100 Minutes

How I spent my Thanksgiving vacation.

Kjell Wooding | 2005-10-11

My day started with excruciating pain. If you have ever wondered what an iliotibial (IT) band injury feels like, imagine the muscles running along the outside of your leg stretched as if they were the strings on a violin. Now, play that violin with a bow made of barbed wire. This was the image in my head as I limped across the parking lot towards the start line of a 21.1km race: The Okanagan International Marathon, Half Marathon, and 10km Race.

Welcome to my hobby: Running. And meet my personal nemesis: my Iliotibial Band.

Okay, so it’s more than a mere hobby. Truth be told, I have been teaching a 1/2 marathon clinic for the last 16 weeks, and this past weekend was the culmination of that instruction—our graduation run. And though I’m perfectly happy to stand in front of a group of wonderful people and talk about the finer points of biomechanics, training plans, injury prevention, and nutrition, I’m apparently really bad at taking my own advice. Hence the injury.

There was a good 15 minutes to go before the race started. Figuring it couldn’t possibly make things worse, I set off for a little warm-up run. After five minutes of hell, the tension in my knee started to loosen up. The blood-curdling scream in my knee was becoming a dull roar. After 10 minutes, I almost felt like I could run the race.

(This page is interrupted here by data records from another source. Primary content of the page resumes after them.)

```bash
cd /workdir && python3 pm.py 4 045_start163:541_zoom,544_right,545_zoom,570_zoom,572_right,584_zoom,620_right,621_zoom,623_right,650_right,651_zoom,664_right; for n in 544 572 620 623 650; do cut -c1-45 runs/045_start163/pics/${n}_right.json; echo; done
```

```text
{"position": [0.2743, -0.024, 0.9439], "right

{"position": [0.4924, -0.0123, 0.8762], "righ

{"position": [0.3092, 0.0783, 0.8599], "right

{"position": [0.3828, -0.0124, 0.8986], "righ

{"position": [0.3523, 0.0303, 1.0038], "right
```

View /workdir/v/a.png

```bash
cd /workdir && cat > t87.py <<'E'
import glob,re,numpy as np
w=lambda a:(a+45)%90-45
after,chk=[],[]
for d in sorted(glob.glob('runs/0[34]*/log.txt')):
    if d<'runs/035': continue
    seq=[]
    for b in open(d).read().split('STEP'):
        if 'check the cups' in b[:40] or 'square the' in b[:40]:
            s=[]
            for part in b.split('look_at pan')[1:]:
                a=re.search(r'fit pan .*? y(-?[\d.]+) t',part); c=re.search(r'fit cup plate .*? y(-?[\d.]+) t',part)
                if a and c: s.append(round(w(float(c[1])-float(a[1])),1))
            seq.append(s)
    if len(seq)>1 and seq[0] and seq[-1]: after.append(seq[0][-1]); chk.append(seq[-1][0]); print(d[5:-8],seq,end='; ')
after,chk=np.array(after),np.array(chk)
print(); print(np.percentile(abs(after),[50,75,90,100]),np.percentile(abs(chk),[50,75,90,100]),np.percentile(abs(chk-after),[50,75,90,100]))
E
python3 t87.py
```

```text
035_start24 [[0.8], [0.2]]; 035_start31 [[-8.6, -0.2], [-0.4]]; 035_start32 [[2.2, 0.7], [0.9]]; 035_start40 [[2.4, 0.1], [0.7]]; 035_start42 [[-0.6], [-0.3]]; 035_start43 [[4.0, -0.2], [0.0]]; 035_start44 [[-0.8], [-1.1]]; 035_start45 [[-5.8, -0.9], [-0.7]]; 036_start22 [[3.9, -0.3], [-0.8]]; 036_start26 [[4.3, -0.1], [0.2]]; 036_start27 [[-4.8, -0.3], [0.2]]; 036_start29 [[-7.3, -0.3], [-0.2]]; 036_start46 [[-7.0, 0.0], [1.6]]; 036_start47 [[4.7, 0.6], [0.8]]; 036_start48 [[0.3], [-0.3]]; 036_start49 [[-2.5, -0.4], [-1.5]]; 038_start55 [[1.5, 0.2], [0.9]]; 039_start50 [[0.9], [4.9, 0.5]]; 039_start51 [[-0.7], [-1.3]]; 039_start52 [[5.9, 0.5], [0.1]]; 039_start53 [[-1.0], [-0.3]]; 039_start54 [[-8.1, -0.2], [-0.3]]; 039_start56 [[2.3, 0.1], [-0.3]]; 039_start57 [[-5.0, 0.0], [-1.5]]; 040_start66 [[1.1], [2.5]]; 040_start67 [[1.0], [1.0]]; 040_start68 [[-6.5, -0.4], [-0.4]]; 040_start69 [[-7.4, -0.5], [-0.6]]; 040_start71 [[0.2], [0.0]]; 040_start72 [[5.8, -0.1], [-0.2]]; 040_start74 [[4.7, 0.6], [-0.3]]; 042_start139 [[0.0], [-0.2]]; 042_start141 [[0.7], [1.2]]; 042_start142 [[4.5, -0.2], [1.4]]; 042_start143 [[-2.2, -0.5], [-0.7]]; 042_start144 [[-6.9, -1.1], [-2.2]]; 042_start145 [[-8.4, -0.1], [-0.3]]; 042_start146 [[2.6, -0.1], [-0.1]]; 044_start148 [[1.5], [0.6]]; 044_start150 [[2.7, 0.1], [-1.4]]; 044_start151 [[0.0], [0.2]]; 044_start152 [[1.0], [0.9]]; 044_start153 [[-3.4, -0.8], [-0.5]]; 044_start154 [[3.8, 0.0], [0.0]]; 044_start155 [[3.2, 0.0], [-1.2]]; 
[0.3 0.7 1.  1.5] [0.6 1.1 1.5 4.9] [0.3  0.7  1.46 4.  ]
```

I’ll take “almost.” It’s my graduation run, after all. Crowding into the start chute, I began to pick my way through the teeming masses of humanity to a starting position I could claim as my own. Like most races nowadays, Kelowna is a chipped event, meaning crossing the line as soon as the gun goes isn’t required. The first few kilometers of the race are still a slog, however, fighting through crowds of optimistic but not speedy racers. If you have ever wondered what being a salmon is like during spawning season, try running in a popular road race. As being closer to the front is better from a pure sanity standpoint, I picked my way through the crown until I had passed most of the pace bunnies. Only one set of pink ears, and several thousand bodies remained between me and the actual start. On those ears were stencilled the numbers “1:30″ —a time that, were I able to actually achieve it, would mean setting two back-to-back 10km personal bests. In other words, a task for another day. I left the bunny in front of me, and settled in to wait for the race start.

Suddenly, it was on. Trapped in the throng, I did what all runners do on their way to a crowded start line: assumed an odd, anxious shuffle—somewhere between a walk and a run—until the crowd began to move. The start line was marked my the screaming of the ChampionChip sensor mats. There, the crowd surged forward and began streaming up the road in an ever-narrowing mass of humanity, taking me and my throbbing knee along with it.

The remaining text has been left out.